By: Atty. Gregorio B. Austral, CPA
The New Year and the legal order of time
Every January, we are surrounded by the language of “fresh starts”: resolutions, promises, and plans. But in a constitutional democracy, the changing of the calendar is more than a sentimental ritual. It reminds us that our public life is governed by rules about time—when laws take effect, when rights prescribe, when elections are held, when penalties change. The new year is a moment to reflect on how the rule of law quietly structures our sense of beginnings and endings, and why it matters that these transitions are anchored in clear legal rules rather than in the whims of those in power.
Lawyers are trained to pay attention to the small print that says when a law “shall take effect.” That clause is not a footnote; it is a safeguard. When the Supreme Court approved the Rules on the Anti-Terrorism Act of 2020 and Related Laws (A.M. No. 22-02-19-SC), it did not leave their operation to guesswork. The Rules provide that they take effect on January 15, 2024, fifteen days after publication in the Official Gazette or in at least two newspapers of national circulation.

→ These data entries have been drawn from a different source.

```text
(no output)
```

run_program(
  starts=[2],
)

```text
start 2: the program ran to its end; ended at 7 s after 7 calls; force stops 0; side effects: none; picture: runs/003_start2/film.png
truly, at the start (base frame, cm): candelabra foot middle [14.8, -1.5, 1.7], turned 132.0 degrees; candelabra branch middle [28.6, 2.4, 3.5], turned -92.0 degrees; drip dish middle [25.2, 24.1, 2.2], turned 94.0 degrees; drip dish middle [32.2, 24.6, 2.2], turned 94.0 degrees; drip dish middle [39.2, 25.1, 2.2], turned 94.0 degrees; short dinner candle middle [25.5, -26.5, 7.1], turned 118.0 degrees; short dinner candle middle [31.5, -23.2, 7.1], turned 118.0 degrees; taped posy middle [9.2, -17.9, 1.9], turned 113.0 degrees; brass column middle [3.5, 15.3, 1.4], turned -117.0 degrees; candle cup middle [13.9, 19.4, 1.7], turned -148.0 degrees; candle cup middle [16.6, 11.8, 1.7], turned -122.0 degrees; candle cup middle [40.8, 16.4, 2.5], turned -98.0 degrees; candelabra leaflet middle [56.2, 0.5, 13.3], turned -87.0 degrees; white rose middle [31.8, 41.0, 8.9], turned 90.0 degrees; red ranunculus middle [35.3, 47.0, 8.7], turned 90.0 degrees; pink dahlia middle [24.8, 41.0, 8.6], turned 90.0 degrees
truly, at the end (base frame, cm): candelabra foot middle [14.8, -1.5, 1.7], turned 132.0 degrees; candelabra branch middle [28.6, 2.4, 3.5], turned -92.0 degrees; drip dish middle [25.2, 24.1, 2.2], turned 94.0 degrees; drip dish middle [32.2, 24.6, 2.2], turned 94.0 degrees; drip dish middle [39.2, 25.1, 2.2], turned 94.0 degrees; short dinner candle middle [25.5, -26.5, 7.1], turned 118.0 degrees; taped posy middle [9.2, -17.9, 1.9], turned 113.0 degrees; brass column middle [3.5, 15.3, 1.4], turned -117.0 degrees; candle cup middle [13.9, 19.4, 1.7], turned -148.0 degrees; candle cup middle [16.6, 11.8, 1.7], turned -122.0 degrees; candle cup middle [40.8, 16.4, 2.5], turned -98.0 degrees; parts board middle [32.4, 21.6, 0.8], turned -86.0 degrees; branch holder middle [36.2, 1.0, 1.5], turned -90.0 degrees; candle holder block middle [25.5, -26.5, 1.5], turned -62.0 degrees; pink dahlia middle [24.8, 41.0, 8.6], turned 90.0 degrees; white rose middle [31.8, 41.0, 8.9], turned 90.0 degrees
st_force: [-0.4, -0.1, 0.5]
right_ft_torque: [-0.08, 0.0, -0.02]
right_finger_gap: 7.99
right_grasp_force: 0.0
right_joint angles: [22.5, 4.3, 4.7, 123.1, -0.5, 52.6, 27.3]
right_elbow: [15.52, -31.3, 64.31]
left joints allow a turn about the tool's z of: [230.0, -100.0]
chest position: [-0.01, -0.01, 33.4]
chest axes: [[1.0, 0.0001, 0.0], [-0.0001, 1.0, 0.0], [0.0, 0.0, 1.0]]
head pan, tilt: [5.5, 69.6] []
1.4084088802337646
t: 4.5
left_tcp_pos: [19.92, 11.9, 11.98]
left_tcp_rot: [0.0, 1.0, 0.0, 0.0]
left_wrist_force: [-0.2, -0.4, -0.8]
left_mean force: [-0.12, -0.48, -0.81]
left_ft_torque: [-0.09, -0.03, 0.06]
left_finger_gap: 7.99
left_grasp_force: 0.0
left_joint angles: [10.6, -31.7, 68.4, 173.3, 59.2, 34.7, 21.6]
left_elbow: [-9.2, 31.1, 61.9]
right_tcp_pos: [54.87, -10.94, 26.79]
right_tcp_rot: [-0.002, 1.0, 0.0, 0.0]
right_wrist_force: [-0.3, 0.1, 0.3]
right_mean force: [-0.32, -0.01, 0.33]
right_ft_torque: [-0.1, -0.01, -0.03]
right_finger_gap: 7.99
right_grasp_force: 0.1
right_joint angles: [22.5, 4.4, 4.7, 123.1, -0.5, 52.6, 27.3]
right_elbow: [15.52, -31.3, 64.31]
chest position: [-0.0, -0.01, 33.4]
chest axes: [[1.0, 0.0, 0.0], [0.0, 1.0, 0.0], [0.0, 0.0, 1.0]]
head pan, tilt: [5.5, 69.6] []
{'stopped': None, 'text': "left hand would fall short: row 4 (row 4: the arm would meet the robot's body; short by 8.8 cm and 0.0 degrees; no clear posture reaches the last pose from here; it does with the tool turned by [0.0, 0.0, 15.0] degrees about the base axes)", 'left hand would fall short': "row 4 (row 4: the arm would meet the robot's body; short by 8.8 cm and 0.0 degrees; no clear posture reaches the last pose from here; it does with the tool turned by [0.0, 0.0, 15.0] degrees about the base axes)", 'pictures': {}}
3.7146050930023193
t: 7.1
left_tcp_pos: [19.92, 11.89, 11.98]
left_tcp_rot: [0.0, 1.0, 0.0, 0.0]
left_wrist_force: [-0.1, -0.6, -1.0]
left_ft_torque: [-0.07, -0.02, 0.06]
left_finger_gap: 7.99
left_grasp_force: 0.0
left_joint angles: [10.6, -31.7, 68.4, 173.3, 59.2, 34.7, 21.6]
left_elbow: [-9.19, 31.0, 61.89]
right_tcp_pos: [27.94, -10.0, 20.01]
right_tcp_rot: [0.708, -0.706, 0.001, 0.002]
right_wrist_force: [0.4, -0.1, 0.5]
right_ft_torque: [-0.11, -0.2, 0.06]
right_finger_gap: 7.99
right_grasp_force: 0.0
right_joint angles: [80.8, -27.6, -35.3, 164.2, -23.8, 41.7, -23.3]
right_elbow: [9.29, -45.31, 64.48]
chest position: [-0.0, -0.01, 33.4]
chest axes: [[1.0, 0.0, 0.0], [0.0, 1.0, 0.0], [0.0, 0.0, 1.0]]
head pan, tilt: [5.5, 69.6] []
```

That kind of clarity—an effective date tied to publication—is how the legal system tells citizens: you have a right to know in advance when the rules change, and government cannot spring new obligations on you overnight.

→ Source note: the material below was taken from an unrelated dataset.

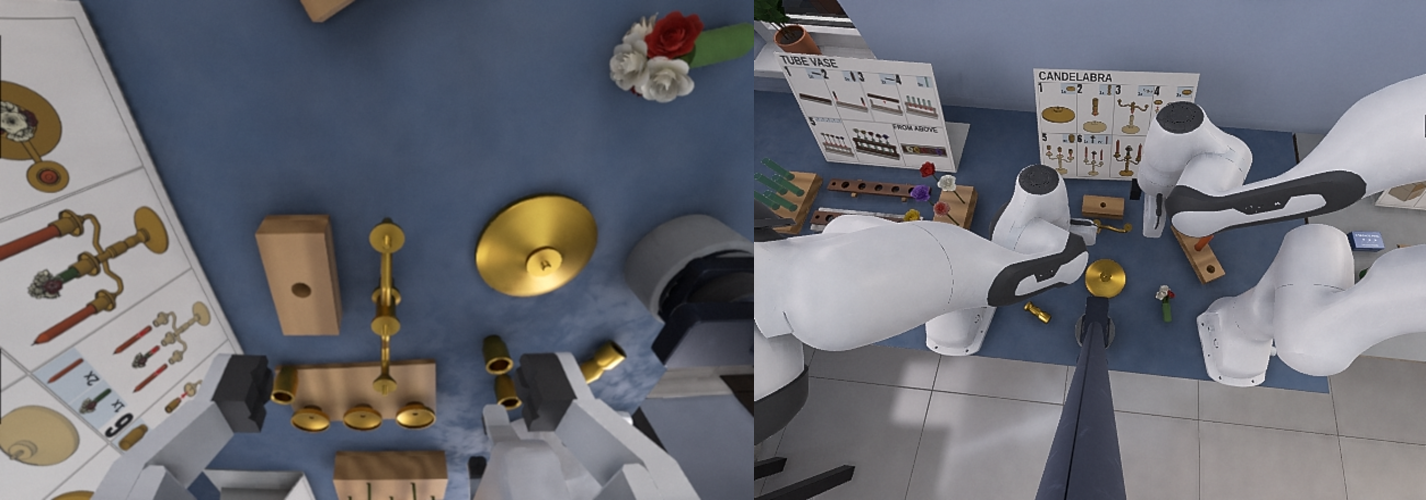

Timing also determines when the State loses the right to punish. In Republic v. Desierto (G.R. No. 136506, 16 January 2023), the Supreme Court revisited the “blameless ignorance” rule on prescription for anti-graft cases, stressing that prescription begins to run from the commission of the violation, or—if the violation was not known—from its discovery and the institution of proceedings for investigation and punishment. This doctrine protects both public interest and individual rights. It tells public officials that time will not easily wash away corruption hidden from view, but it also tells the State that it cannot sleep on its duty; delay has consequences. The new year, with its instinct for accounting—closing old books, opening new ones—reminds us that justice delayed can become justice denied, not only morally but legally.
The calendar can also soften the harshness of the criminal law. Our Revised Penal Code contains a humane rule: if a new penal law is favorable to the accused, it must be applied retroactively, so long as the person is not a habitual criminal. The Court gave this real bite in Inmates of the New Bilibid Prison, Muntinlupa City v. De Lima (G.R. No. 212719, 25 June 2019), holding that increased good conduct time allowances under a later statute must be applied to qualified prisoners because penal laws favorable to the accused have retroactive effect. More recently, in Dexter Bargado y Morgado v. People (G.R. No. 271081, 29 July 2024), the Court applied the same principle to an election-related prosecution. A law postponing the barangay elections had effectively removed the legal basis for the election period and the related gun-ban regime. Without a validly defined election period, there could be no conviction for the alleged offense. In both cases, the “new year” of a kinder law reached backward in time, cutting short what would otherwise have been longer or even wrongful punishment.
Even seemingly technical fiscal or administrative adjustments are framed around the passage of years. When Presidential Decree No. 1773 amended the National Internal Revenue Code in 1981, it provided that certain changes in personal exemptions would take effect for the taxable year 1980, while the rest of the decree took effect upon approval. This kind of retroactive application in tax law—designed to cushion inflation’s impact on ordinary taxpayers—shows another face of the rule of law: the ability to adapt to economic realities, but only within announced, legally defined periods. The taxpayer looking back on the year that was can ask, with some certainty: which rules governed my work, my salary, my liabilities?
The turn of the year often invites cynicism: another January, another set of promises that may or may not be kept. Yet the law’s quiet work with dates, effectivity clauses, prescriptive periods, retroactive benefits, and institutional continuity tells a different story. It is a story in which time is not just an enemy that erodes memories and resolves, but also a tool that can be structured to protect rights and temper power. To take the rule of law seriously is to recognize that each new year is not an empty slate. It is a new chapter in a legal narrative that stretches backward and forward, where the choices we make—in legislation, in adjudication, in enforcement—will decide whether time heals injustice or merely helps it hide.